Я устало поднял на неё взгляд и мельком отметил:

— У вас дети не от мужа.

Бабы ахнули и мигом оттащили назад вытолкнутых было ребятишек. Выведывать о себе ВСЮ правду, да ещё прилюдно на кругу, больше непроходимых дур не было. Люди крестили лбы, задумчиво качали головами и расходились не спеша, о чём‑то перешёптываясь друг с другом. Разве что тот же староста, видимо надеясь на льготы по высоте положения, подкатился к нам ещё разок:

— Вы ужо простите Марию нашу, её в девичестве осиною по бошке‑то звездануло, от она ко всем и домогается. Так я тут спросить хотел об…

Прохор закрыл меня спиной и посмотрел мужику в глаза, тот опустил взгляд и отвалил.

Слава тебе господи, ещё хоть пять минуточек такого адского напряжения, и я бы просто брякнулся, где стоял. Не то чтоб отвечать было так уж сложно, сами видели, о чём меня спрашивали, но сам факт изображения из себя живого мессии утомлял невероятно…

— Ох и лихой народец пошёл, а? – с весёлым возмущением обернулся геройский станичник, по‑отечески обнимая меня за плечи. – Ну а теперича пора нам бодрым шагом и к самому генералу!

— Не пойду, – жалобно пискнул я.

— Никак нельзя, ваше благородие, ить не чужой человек, а родной дядюшка ждёт. Уже дважды нарочного присылал, волнуется, переживает, так что волей‑неволей, а надо идти.

— У меня язык распух…

— А вот мы его водичкой студёной прополоскаем, да и вперёд, казаки!

Я махнул рукой, позволив этому бородатому ироду с врождённым материнским инстинктом едва ли не на руках унести меня к колодцу и два‑три раза от всего сердца макнуть головой в бадью. Должен признать, существенно полегчало…
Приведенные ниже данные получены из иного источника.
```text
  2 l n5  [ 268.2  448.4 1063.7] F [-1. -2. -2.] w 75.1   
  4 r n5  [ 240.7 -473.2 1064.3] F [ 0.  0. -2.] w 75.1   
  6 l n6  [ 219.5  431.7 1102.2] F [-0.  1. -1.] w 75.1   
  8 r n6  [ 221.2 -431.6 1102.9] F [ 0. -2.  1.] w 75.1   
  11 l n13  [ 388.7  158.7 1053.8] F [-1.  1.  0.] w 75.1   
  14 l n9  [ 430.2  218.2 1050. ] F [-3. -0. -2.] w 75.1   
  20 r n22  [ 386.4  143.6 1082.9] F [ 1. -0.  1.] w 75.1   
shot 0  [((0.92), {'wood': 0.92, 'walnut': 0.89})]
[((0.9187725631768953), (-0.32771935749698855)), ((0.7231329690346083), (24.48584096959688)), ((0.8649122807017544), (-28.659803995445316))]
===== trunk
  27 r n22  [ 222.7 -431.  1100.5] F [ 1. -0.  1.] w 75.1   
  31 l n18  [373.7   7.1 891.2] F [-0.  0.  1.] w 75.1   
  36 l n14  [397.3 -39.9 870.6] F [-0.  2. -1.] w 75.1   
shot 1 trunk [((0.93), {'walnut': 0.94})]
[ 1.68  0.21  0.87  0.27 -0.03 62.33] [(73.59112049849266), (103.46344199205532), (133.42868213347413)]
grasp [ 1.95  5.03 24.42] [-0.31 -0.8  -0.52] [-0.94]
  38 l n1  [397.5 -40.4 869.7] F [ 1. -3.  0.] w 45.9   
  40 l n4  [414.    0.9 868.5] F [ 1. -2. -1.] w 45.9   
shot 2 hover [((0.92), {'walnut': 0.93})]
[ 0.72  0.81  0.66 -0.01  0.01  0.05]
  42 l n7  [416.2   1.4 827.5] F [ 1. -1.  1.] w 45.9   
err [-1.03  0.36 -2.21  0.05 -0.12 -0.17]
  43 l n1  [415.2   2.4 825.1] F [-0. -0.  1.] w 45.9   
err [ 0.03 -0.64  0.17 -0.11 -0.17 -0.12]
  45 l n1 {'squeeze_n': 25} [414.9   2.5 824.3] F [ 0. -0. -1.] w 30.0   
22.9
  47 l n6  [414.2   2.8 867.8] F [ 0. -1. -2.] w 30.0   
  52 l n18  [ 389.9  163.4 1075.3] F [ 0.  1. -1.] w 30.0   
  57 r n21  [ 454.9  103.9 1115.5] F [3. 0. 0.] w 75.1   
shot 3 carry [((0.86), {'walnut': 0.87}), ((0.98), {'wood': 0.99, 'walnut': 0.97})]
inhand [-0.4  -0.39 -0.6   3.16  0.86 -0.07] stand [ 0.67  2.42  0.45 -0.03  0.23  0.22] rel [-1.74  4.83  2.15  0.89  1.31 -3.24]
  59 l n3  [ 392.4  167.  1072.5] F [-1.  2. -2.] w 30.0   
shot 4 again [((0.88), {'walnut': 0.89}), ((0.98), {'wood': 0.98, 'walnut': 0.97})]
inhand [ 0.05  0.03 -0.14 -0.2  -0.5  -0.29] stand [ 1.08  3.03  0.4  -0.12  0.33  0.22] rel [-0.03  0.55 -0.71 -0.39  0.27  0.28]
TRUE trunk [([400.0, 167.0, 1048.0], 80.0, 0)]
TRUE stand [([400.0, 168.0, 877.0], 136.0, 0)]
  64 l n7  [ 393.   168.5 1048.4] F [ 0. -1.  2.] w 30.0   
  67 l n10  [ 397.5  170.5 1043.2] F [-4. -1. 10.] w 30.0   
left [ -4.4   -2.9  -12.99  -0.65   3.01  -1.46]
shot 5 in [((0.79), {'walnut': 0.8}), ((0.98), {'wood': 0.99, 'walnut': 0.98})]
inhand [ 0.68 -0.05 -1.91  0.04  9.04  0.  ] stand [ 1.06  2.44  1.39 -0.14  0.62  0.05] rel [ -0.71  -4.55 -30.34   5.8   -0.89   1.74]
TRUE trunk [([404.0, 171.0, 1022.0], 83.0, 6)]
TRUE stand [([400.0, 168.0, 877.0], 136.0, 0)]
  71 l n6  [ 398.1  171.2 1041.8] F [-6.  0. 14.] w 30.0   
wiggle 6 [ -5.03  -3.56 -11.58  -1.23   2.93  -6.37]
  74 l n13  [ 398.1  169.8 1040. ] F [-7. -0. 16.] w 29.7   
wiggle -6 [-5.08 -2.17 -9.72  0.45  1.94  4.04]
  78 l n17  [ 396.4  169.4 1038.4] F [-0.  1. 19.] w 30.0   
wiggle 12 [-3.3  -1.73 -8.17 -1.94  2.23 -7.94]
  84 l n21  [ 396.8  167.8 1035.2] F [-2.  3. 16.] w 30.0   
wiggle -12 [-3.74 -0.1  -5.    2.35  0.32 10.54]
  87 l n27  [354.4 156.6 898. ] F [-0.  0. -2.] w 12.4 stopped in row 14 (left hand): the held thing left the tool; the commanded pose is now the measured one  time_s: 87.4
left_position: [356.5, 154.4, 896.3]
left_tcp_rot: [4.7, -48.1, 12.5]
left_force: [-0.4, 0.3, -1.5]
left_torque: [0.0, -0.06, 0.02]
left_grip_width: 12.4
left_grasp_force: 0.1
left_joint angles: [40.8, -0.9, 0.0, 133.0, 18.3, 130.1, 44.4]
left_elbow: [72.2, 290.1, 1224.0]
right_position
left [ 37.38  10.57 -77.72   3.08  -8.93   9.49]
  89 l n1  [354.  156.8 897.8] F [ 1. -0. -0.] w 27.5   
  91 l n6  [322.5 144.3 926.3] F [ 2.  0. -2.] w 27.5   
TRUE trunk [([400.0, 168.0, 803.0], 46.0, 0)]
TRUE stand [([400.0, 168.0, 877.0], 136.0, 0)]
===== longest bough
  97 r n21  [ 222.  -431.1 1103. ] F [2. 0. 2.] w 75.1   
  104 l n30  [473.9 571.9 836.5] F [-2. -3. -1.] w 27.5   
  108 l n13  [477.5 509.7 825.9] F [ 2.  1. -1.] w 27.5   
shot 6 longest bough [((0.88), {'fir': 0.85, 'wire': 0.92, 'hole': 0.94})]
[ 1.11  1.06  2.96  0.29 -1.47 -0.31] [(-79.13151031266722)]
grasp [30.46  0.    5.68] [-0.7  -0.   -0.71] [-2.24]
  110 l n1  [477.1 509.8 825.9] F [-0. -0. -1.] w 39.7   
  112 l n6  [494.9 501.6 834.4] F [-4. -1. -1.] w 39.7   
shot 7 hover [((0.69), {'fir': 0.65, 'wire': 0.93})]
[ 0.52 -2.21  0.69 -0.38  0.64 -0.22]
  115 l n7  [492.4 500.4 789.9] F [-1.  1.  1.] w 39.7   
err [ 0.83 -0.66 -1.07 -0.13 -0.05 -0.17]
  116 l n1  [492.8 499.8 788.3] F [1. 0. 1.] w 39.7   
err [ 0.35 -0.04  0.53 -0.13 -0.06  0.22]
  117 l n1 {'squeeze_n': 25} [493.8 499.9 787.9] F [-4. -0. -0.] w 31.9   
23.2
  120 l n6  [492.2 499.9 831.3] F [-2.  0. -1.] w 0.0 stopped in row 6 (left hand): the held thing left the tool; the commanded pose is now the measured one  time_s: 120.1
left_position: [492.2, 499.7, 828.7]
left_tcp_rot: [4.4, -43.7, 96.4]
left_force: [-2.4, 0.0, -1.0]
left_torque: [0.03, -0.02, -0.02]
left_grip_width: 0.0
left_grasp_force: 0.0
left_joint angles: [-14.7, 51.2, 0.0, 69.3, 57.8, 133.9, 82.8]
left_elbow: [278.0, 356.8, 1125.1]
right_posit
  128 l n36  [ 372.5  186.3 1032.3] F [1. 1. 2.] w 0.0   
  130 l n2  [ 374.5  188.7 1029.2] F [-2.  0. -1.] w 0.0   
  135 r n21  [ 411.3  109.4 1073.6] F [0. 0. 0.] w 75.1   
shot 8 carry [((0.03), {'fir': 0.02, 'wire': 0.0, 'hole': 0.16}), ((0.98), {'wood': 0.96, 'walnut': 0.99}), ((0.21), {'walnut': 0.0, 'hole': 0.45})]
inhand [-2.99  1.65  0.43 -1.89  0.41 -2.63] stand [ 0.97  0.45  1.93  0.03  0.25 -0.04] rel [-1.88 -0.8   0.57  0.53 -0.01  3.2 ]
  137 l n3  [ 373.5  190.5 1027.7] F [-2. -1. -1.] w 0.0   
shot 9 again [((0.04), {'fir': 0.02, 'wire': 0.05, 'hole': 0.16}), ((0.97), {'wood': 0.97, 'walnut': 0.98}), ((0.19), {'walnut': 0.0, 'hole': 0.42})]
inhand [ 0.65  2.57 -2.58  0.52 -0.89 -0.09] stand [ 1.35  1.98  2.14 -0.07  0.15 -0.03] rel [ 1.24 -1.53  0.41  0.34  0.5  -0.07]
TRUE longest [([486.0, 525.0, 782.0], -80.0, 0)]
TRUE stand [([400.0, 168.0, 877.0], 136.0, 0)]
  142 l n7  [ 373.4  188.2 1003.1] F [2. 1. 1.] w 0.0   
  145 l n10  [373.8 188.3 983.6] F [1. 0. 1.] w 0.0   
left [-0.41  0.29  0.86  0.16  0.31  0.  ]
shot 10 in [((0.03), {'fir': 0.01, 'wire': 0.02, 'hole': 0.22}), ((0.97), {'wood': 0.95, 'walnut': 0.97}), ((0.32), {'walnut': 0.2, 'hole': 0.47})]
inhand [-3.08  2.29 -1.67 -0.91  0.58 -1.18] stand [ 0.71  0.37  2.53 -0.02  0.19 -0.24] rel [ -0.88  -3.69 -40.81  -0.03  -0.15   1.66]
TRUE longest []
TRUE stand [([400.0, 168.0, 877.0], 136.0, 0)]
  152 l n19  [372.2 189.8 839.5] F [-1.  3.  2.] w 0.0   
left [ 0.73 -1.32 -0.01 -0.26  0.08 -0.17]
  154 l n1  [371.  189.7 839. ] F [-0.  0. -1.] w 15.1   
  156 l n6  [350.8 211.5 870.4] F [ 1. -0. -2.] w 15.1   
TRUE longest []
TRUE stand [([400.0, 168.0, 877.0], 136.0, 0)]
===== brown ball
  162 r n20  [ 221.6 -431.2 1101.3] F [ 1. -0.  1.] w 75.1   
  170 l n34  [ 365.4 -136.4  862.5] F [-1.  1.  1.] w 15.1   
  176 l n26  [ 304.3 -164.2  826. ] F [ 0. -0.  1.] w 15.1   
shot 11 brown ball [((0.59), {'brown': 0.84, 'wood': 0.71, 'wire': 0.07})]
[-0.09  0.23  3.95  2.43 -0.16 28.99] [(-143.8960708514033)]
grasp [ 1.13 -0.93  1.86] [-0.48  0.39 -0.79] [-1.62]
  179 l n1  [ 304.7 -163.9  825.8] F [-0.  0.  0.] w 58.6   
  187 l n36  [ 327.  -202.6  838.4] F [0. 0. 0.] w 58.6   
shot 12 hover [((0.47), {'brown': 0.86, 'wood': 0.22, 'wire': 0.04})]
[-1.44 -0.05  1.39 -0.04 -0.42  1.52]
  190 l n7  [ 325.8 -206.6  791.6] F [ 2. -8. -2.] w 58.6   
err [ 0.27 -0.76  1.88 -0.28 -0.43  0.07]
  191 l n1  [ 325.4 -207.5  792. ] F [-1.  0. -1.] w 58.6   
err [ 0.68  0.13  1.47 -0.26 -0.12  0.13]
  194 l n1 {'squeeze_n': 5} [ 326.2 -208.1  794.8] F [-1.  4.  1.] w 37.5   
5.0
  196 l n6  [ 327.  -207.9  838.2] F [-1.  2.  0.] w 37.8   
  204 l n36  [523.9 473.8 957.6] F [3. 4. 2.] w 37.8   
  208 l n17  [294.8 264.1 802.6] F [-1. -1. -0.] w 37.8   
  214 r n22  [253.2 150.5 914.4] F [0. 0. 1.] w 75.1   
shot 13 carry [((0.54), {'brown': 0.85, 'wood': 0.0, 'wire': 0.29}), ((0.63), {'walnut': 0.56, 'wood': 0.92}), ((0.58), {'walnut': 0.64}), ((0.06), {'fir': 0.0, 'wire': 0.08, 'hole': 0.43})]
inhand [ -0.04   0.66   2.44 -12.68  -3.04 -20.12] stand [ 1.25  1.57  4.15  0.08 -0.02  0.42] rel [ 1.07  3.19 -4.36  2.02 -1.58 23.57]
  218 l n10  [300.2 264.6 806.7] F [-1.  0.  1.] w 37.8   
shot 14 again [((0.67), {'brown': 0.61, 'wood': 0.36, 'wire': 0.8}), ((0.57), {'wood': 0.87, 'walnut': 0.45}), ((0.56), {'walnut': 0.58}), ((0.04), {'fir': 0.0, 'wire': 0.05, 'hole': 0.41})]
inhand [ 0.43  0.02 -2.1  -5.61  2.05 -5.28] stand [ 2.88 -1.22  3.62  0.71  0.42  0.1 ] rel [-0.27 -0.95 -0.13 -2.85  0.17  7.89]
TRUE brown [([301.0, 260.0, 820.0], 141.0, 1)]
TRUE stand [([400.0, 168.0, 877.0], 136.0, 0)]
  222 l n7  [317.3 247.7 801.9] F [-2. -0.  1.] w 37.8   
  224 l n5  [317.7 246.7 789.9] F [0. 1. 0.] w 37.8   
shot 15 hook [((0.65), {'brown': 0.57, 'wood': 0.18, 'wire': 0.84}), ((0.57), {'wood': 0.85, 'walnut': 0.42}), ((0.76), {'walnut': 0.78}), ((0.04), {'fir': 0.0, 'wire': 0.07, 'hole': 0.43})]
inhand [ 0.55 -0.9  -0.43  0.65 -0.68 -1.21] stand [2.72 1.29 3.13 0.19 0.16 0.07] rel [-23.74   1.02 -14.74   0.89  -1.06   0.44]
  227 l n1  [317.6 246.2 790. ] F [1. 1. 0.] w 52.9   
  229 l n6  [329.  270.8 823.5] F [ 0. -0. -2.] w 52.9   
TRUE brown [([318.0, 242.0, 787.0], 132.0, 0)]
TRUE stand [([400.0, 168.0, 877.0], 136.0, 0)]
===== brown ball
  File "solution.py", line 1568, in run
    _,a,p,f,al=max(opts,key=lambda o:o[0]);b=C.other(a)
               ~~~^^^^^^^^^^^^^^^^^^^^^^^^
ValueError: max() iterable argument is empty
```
Ледяная вода словно бы уносит с собой все беды и проблемы, смывая грязь не столько с тела, сколько с самой души. Горячая русская баня в этом смысле действует совершенно иначе, она расслабляет и врачует, заставляя забывать обо всём, наслаждаясь теплом и жаром. А башкой в колодец – и ощущения иные, и живость, и кровь искрится в жилах, и настроение такое, что сразу хочется убежать куда‑нибудь в чисто поле, догоняя ветер!

Это если ввести в описательность сюжета разумную долю романтизма и лирики. А если без них, то вот так, с мокрой головой, усталый от недосыпа и чисто человеческого общения, но с новыми распечатками и старой картой за пазухой, я отправился к нашему заслуженному генералу Василию Дмитриевичу Иловайскому 12‑му. Он ждал и, видимо, действительно волновался…

— Разрешите войти?

— Разрешаю. – Дядя стоял у окна, в штанах с лампасами, белой нижней рубахе и вязаных носках с красным узором. В руке кружка ароматного кофе, брови задумчиво сдвинуты, и взгляд в никуда, за горизонт, то есть на заднюю часть двора, где резвились полосатые котята. – Где шлялся‑то?